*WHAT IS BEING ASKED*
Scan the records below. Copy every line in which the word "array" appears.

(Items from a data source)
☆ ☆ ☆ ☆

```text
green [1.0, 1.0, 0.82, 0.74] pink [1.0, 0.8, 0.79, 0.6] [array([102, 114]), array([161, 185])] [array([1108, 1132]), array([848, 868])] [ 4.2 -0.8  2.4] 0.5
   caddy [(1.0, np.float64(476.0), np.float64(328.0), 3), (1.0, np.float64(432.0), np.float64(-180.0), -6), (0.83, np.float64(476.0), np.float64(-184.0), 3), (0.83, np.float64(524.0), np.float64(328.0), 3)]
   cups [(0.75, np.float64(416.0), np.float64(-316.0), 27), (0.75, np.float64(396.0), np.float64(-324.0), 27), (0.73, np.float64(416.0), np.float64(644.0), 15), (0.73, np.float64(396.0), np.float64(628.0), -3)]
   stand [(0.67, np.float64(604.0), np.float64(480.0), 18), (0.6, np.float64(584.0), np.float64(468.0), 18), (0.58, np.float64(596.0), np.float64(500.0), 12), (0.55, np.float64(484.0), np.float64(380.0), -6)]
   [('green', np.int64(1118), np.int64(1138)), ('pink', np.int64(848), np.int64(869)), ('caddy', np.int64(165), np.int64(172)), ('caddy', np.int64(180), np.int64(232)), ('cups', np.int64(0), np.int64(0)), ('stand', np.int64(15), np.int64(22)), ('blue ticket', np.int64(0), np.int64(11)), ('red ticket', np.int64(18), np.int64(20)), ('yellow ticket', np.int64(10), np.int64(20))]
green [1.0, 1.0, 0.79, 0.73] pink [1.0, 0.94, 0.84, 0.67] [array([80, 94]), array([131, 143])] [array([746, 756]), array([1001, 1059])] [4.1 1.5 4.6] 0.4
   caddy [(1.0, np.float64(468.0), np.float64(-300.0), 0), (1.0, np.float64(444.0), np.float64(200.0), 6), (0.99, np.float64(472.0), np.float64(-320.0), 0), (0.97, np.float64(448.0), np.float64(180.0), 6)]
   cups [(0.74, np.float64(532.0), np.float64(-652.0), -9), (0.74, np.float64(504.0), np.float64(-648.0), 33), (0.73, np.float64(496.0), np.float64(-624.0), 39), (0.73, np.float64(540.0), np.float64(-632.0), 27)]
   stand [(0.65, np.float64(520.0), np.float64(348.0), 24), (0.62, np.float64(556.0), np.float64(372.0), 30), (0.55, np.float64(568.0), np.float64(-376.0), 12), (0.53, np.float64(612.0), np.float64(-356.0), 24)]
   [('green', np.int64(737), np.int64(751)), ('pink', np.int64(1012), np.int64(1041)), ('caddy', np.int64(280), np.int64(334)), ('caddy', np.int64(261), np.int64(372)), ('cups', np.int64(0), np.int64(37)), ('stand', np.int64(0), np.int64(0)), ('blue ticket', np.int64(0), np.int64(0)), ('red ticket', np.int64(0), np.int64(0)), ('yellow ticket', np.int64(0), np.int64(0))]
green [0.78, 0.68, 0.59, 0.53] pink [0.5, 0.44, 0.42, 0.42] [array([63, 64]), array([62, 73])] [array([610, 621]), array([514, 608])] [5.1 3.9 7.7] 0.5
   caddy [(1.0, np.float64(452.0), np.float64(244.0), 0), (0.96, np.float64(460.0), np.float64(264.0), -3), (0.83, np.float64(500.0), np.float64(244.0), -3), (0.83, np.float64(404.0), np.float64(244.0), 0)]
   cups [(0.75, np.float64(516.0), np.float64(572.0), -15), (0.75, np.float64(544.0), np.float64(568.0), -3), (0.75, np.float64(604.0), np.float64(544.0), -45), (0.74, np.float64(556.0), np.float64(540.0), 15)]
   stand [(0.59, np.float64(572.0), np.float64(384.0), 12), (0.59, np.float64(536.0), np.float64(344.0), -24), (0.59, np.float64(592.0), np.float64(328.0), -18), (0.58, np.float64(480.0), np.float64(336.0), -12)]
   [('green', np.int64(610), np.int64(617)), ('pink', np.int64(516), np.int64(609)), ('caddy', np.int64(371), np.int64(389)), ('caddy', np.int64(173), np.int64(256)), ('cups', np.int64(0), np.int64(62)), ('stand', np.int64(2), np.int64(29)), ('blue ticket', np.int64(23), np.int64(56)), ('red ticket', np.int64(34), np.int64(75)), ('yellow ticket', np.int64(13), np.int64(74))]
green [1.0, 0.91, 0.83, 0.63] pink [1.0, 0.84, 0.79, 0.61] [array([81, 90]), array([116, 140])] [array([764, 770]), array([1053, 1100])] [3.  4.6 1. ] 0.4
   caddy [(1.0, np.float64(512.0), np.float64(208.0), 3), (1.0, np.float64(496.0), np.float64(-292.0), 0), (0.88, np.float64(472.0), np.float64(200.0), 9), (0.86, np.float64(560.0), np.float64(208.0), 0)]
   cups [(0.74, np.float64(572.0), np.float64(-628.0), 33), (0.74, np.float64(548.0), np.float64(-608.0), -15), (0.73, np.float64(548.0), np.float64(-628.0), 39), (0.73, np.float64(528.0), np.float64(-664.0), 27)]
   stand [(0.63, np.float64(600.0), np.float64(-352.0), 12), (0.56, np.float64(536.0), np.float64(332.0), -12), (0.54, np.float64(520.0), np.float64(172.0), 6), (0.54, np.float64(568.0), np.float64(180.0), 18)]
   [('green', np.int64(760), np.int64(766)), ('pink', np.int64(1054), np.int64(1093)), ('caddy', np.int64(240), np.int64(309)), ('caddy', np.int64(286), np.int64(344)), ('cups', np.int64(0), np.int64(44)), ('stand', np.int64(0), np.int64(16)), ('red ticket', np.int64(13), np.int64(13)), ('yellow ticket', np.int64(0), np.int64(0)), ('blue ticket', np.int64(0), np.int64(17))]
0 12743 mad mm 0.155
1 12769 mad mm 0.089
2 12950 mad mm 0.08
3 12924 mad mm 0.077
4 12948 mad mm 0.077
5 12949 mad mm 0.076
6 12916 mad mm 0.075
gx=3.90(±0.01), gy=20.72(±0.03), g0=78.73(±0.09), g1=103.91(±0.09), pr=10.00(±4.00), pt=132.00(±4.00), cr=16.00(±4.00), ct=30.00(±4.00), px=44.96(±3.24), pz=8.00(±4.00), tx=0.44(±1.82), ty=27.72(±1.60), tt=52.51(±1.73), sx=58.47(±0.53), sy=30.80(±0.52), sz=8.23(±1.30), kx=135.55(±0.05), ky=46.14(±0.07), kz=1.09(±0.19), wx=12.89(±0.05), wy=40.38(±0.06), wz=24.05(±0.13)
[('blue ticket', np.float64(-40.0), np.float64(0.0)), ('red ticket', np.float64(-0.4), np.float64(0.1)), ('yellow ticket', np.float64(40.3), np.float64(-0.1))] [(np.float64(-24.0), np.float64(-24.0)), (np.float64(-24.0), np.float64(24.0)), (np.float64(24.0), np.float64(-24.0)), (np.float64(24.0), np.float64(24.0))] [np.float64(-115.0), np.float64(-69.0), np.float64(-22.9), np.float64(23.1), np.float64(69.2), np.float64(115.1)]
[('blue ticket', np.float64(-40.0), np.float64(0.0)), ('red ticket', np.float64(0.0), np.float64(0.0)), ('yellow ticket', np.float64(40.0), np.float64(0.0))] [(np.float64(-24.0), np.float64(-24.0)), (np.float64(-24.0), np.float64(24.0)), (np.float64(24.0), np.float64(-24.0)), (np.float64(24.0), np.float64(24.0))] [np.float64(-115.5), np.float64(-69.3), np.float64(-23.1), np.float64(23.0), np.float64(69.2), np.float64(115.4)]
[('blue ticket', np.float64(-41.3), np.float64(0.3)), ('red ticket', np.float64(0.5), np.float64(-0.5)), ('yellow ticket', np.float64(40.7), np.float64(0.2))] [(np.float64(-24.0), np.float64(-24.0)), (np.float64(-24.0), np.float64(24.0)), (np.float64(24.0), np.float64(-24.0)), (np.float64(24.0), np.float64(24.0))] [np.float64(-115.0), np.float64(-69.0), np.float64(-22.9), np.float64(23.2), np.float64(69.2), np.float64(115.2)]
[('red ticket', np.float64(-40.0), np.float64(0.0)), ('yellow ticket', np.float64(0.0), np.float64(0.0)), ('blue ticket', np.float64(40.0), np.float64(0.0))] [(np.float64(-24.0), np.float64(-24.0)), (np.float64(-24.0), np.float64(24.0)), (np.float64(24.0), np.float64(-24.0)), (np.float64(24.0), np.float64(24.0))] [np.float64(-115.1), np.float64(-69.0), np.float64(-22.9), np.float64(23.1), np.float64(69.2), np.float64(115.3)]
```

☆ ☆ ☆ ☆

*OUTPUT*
green [1.0, 1.0, 0.82, 0.74] pink [1.0, 0.8, 0.79, 0.6] [array([102, 114]), array([161, 185])] [array([1108, 1132]), array([848, 868])] [ 4.2 -0.8  2.4] 0.5
green [1.0, 1.0, 0.79, 0.73] pink [1.0, 0.94, 0.84, 0.67] [array([80, 94]), array([131, 143])] [array([746, 756]), array([1001, 1059])] [4.1 1.5 4.6] 0.4
green [0.78, 0.68, 0.59, 0.53] pink [0.5, 0.44, 0.42, 0.42] [array([63, 64]), array([62, 73])] [array([610, 621]), array([514, 608])] [5.1 3.9 7.7] 0.5
green [1.0, 0.91, 0.83, 0.63] pink [1.0, 0.84, 0.79, 0.61] [array([81, 90]), array([116, 140])] [array([764, 770]), array([1053, 1100])] [3.  4.6 1. ] 0.4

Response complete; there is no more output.